Over the past 2 days I read Hatchet by Gary Paulsen...not strictly a "nature" book but rather a wilderness survival type book, I just think he writes the wilderness *really* well. It was a compelling and extremely engaging read.
That's the first book that came to my mind when I thought "Nature Literature". I read that book when I was about 12 and it is still one of my most memorable books.
 
My favorite nature book is Two in the far North - by Margaret Murie. It's a wonderful biography about her difficult pioneer life in Alaska and how she came to champion the Alaskan National Wilderness. It's also an amazing love story about her and her husband Olaf's long and wonderful marriage. John Denver wrote a beautiful song, a waltz, about them but I can't recall the title. (A Song for all Lovers- that might be it)
 
Prodigal Summer by Barbara Kingsolver is still one of my absolute favourite books. It's beautifully written and really tells a story.
 
Yikes! I'll never be able to read all the books that keep piling up on my reading list!

I'm going to bump this thread because I was just talking about it in another thread.

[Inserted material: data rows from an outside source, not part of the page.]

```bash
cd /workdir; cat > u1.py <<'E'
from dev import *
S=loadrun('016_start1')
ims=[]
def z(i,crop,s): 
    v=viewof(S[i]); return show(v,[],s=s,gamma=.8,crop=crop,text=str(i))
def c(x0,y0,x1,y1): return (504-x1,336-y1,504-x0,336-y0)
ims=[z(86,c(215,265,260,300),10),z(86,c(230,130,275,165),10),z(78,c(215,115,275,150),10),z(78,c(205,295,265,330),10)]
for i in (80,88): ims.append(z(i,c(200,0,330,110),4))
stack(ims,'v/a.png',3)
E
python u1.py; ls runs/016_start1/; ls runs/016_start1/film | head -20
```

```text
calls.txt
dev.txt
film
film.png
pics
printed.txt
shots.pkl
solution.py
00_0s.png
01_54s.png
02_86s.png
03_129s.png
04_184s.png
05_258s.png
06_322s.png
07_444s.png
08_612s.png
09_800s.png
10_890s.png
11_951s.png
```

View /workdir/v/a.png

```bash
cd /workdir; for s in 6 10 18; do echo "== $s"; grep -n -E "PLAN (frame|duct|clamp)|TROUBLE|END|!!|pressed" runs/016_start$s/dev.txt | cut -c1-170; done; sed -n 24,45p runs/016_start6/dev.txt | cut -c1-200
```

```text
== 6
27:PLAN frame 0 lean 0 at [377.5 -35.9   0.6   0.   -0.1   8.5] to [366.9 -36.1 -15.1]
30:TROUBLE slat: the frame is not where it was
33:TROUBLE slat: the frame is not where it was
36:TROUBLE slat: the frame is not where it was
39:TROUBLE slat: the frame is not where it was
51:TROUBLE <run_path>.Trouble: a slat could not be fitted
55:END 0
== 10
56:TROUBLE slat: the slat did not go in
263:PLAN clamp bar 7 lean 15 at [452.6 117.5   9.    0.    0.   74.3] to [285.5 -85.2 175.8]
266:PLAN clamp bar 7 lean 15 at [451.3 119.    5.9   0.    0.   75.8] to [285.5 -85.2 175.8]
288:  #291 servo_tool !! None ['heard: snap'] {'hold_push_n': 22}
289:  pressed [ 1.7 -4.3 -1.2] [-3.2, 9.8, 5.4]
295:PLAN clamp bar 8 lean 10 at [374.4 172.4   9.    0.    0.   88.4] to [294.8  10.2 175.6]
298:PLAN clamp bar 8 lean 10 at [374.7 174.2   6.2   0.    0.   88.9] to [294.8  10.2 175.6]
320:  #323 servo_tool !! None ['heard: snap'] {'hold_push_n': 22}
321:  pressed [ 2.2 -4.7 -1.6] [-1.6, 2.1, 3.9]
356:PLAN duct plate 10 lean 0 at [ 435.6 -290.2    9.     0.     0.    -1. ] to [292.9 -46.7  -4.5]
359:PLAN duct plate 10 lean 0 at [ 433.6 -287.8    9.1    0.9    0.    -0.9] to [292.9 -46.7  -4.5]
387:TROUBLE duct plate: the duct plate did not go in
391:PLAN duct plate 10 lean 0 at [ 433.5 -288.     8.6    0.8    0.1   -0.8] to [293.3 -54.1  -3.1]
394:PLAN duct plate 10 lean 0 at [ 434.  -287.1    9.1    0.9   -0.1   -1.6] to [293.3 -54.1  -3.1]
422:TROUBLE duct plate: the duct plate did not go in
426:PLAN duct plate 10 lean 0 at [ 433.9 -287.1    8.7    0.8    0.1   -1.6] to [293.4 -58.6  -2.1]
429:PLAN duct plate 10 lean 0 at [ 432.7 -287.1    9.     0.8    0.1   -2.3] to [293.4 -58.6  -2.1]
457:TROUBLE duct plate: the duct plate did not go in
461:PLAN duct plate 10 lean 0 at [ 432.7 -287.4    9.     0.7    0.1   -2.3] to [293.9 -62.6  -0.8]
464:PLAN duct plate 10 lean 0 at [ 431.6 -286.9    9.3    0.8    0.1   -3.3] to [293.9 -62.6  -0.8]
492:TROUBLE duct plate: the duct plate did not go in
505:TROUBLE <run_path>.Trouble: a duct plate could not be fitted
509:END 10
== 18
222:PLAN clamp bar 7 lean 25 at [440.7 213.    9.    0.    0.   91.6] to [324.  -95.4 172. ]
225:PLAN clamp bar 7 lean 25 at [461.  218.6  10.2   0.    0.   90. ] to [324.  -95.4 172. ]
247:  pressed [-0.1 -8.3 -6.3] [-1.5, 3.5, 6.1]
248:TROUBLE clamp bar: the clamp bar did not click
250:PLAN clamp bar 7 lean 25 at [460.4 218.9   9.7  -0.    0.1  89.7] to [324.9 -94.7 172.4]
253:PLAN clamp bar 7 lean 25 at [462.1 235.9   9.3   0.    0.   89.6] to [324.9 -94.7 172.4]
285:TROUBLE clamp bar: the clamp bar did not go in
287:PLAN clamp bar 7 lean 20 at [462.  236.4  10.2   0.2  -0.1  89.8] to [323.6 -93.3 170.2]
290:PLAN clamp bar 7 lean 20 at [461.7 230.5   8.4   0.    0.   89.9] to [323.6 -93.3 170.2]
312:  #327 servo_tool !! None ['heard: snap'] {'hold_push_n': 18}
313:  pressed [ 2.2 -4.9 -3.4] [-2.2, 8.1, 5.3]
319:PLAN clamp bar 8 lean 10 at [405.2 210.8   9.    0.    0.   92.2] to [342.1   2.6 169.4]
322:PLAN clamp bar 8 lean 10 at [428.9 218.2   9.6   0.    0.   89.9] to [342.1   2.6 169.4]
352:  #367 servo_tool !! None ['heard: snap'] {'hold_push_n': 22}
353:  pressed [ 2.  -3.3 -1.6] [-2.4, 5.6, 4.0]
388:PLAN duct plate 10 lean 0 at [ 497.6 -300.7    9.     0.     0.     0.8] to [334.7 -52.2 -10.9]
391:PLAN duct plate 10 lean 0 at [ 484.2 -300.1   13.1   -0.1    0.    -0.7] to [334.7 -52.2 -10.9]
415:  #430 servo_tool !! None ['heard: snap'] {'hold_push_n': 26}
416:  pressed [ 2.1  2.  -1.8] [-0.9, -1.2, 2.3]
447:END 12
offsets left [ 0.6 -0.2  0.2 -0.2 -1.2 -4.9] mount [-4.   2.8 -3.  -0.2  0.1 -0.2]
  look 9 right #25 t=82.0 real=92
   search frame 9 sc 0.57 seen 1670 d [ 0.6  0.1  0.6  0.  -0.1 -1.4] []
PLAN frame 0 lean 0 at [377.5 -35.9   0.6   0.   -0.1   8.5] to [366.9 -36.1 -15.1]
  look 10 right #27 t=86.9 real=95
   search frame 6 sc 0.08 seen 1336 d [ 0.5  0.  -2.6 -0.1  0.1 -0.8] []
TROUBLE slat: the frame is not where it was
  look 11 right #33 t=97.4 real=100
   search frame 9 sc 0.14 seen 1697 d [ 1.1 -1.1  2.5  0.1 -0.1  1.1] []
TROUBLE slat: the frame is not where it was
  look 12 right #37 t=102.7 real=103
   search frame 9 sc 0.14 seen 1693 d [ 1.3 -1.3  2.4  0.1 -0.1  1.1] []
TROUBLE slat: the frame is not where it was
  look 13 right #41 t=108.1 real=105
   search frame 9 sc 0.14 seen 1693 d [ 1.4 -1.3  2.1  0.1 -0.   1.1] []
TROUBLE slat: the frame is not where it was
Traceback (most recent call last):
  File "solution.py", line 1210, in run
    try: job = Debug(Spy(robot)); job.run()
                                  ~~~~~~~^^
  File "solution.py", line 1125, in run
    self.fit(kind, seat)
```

Anyway, I've been making wonderful progress with my nature reading. Most of my reads come from references made within books I've been reading to other good books.
 
You might like Green Mansions by W.H. Hudson. It is somewhat obscure as classics go. Hudson was a Victorian-era naturalist. His descriptions of the South American jungles are fantastic. It has an unusual love story and strong themes of civilization vs. the natural world.
 
It really is difficult to pick a favorite, but one of my all time most enjoyable has to be Colin Fletcher for his ability to paint a picture with words. Because I do'nt have time for writers crazy imaginations,read that as novels in general. I like true accounts, travel by foot, bicycle, canoe, or vehicle and such.
All of Bill Bryson's books were fun reads. Peter Jenkins could always get me out of the house without leaving my chair.
How about John Muir?
William Least Heat Moon is another. There are many others.